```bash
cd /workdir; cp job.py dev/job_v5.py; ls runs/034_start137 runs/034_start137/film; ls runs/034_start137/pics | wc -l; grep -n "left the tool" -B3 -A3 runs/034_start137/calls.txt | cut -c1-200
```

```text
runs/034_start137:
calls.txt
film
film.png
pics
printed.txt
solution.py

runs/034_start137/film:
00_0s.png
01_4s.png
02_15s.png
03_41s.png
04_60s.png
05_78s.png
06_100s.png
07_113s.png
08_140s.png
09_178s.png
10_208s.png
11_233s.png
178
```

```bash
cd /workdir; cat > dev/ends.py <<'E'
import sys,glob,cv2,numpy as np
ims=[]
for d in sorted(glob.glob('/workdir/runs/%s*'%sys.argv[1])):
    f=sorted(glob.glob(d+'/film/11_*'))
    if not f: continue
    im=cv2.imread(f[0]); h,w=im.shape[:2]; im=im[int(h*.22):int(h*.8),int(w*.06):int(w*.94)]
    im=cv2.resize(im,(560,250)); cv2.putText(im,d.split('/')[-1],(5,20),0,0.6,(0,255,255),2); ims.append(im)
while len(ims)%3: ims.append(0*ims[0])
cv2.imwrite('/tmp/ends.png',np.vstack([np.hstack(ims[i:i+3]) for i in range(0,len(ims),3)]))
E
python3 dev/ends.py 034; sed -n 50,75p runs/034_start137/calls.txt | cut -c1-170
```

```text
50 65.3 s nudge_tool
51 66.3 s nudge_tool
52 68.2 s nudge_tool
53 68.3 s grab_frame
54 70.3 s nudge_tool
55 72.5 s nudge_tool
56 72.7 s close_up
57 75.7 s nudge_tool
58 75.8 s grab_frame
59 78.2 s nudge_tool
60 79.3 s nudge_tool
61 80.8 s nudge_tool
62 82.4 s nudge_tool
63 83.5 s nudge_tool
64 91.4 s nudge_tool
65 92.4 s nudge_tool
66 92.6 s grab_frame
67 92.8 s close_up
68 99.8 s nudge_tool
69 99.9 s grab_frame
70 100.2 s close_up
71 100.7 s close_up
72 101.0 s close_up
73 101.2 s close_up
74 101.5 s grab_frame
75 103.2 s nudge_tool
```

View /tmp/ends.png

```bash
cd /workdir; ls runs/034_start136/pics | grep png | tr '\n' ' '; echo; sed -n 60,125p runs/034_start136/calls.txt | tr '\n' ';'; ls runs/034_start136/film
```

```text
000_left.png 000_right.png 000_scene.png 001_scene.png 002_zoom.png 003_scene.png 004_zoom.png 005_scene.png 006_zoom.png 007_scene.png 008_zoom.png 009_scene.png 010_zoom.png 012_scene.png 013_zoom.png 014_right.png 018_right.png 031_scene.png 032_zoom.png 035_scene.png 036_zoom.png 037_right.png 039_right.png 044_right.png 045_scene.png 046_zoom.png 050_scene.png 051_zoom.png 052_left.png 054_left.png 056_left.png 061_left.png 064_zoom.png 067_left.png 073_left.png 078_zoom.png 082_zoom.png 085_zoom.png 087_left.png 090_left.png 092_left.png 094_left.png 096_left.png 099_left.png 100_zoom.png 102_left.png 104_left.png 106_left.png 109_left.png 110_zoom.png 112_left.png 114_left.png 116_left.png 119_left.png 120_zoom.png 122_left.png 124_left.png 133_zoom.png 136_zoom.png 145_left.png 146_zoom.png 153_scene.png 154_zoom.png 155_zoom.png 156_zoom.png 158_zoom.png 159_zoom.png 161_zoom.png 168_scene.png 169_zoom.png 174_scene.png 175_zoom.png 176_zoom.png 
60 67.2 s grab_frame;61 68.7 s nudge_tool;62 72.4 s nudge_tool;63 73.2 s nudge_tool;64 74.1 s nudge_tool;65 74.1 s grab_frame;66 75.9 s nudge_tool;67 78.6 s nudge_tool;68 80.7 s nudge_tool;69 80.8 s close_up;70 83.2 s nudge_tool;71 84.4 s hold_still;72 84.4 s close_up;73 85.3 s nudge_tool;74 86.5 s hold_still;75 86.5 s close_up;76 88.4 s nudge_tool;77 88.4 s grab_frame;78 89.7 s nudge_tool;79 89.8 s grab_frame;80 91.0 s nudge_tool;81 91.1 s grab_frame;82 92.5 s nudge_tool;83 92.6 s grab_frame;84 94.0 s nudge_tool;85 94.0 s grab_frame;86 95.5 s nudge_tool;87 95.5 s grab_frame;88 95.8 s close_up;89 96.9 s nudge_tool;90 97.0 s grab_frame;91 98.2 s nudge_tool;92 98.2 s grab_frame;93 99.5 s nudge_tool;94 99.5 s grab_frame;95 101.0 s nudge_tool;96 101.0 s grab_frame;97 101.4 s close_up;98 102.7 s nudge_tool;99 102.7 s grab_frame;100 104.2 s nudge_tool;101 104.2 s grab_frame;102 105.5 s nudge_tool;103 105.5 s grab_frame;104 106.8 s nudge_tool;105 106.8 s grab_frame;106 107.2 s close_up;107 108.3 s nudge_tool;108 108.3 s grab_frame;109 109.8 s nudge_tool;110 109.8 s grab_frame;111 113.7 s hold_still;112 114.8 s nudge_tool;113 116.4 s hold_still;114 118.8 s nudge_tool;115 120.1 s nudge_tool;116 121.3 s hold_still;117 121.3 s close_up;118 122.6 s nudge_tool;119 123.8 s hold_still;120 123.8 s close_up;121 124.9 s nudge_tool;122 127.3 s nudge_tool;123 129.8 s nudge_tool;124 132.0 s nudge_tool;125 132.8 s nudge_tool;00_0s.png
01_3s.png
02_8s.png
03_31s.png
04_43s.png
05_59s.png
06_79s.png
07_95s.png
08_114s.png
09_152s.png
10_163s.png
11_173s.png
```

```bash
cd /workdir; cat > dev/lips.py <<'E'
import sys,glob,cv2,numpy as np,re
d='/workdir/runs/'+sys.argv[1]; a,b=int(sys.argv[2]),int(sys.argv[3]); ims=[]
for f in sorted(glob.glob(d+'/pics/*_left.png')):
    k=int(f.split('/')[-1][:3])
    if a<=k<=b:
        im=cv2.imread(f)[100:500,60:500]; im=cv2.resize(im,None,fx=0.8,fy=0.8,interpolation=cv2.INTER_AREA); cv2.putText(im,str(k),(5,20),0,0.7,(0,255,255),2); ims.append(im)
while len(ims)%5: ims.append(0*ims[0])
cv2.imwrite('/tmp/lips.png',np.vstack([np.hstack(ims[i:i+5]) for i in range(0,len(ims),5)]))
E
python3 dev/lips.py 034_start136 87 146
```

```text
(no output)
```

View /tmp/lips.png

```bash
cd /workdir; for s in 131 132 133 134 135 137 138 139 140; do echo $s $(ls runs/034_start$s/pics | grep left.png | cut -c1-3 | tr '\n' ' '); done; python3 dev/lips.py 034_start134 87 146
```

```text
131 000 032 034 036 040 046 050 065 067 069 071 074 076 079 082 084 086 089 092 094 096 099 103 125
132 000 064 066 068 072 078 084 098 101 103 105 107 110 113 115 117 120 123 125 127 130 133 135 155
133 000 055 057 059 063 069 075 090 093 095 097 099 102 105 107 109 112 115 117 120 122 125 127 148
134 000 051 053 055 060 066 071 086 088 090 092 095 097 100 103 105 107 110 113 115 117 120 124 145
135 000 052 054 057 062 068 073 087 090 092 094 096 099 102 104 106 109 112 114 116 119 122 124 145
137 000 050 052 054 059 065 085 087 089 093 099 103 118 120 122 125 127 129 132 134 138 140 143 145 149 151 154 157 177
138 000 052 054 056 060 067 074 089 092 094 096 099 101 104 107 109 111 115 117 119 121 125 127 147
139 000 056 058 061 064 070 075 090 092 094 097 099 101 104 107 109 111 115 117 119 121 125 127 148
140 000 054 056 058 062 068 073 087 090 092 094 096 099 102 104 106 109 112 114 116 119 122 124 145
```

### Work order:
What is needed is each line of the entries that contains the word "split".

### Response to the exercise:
    im=cv2.resize(im,(560,250)); cv2.putText(im,d.split('/')[-1],(5,20),0,0.6,(0,255,255),2); ims.append(im)
    k=int(f.split('/')[-1][:3])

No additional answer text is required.